The service mesh idea (and the npm/js idea before that) is to assemble your system out of small, self-contained pieces. Sure, the object-oriented folks have been talking about this for 3 or 4 decades, and it's cited as the raison-d'etre for things like C++. But C++ never lived up to this ideal. There are no generic C++ frameworks. None. At All. (OK, so SGI had one or two in the early 1990's ...) Something is ... missing... in C++. Compare this to node.js and npm which are wildly successful over-achievers in this category. People regularly build large applications by assembling a cacophony of tiny little javascript parts. Clearly, javascript has something that C++ does not. Something that makes the OO dream achievable not just in theory, but regularly validated in practice.

Now, there are some down-sides to npm apps: they contain hundreds or thousands of parts, and not all of them are well-maintained, and many have published security vulnerabilities that remain unpatched. Worse, patching some of them require incompatible API changes that would break users. So it has its own prickly and thorny issues that are unique and different from those that other languages (python, scheme, c++) suffer from.

In the cloud world, there has long been, and continues to be a movement to meshes of containerized applications. Here, docker is the prototypical container -- lxc/lxd/lxe more generally. Managing these containers requires kubernetes, and more: the "service meshes" (istio, microsoft open service mesh) provide a layer (a "control plane") that further manages deployments, error fallbacks, a/b testing, circuit-breakers, load-balancing, etc. The mental model is that containerized apps are just like npm nodes, except they are million times bigger and beefier (literally) and they all have network interfaces instead of javascript methods/objects. And since they are so much bigger, they need more active management.

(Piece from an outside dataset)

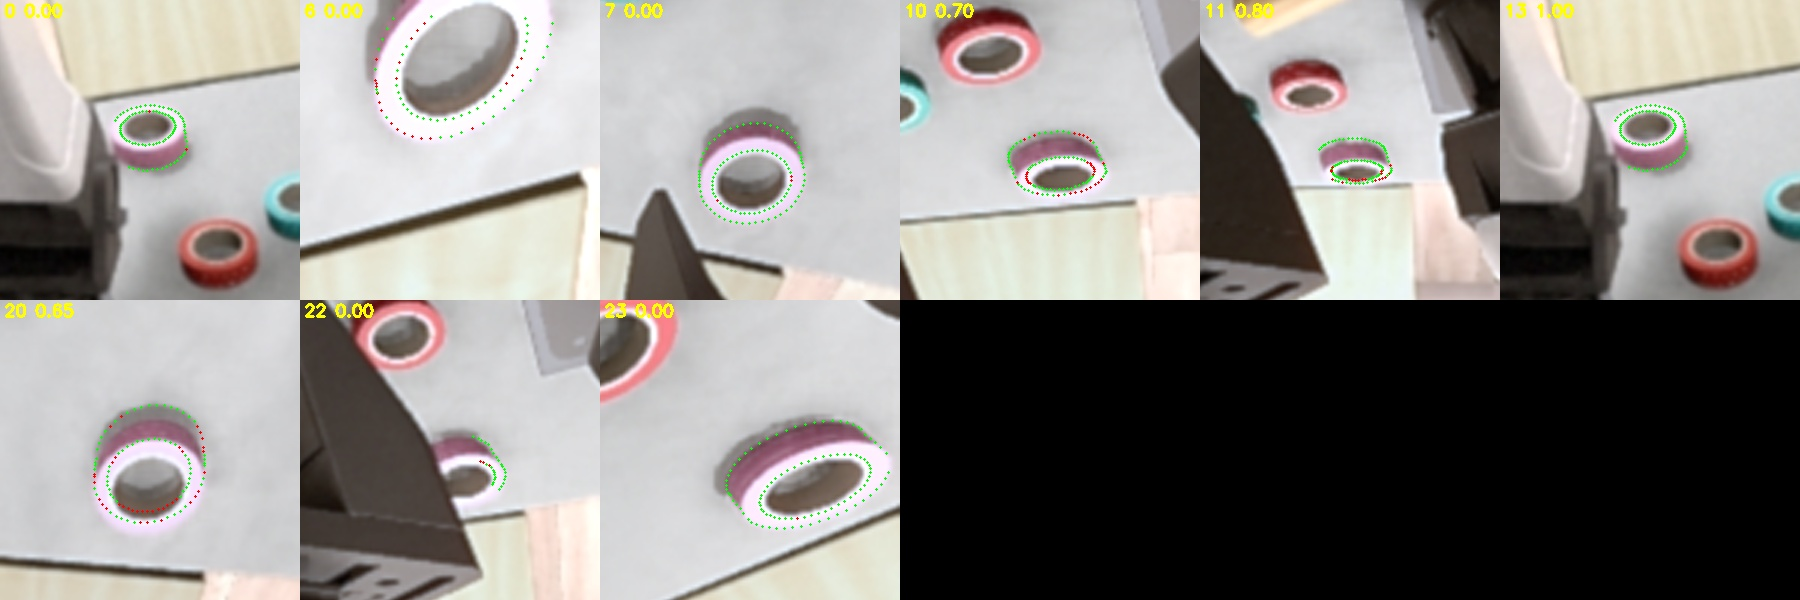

Now compare the service-mesh idea to the olde-fashioned ideas of "web shopping carts" or "content management systems" or "customer relationship management systems". Those things were single, monolithic black boxes that you bought from a vendor (or installed via open-source) that automagically did everything for you, once you configured a few templates. They worked great, as long as what you wanted was (a) a web shopping cart, and (b) was customizable via some template or config file. If not .. you were SOL.

These monolithic architectures were their downfall, were the driver to containers, kubernetes and service meshes. The founders of cloud startup XYZ can't spray-paint some config files onto a monolith and then raise $20M in venture funding. But, give them a bunch of pieces-parts containers, that they can hook up in some new, novel and exciting way, plus a little secret sauce, and buzzword-bingo, a unicorn is born.

And this is why Cassandra makes me yawn with disinterest, if not a bit of hostility. It's a big monolithic block. Sure, I can take the AtomSpace, and plaster it onto Cassandra, like wrapping some wet paper around a rock. The ultimate shape is still that of the rock, no matter how brightly-colored or thoughtful that paper wrapped around it is.

So, I'm trying to grab hold of this idea of pieces-parts. OpenCog needs pieces-parts that can be arranged and re-assembled into that mesh that provides the distributed-atomspace attributes and requirements du-jour.

Yes, of course, singularity.net is also pursuing a vision of pieces-parts that can be assembled. Which is why I am a bit dumb-founded that we are entertaining ideas like Cassandra -- it is the very antithesis of modular architecture. It's the opposite of a dapp -- It's a big giant lump, the one ring to rule them all. It's kind of exactly the poster-child for what not to do ...

For a distributed atomspace, what we really need to focus on is inter-operability, so that, like javascript (and unlike c++) it is easy to assemble modules out of other modules. Like containers, there should be some fairly regularized API for communications (I nominate atomese-as-ascii-strings i.e. s-expressions and maybe plan-B atomese-as-json). With this under control, we can move on to creating unique, custom services aka agents aka dapps or whatever these other things might be.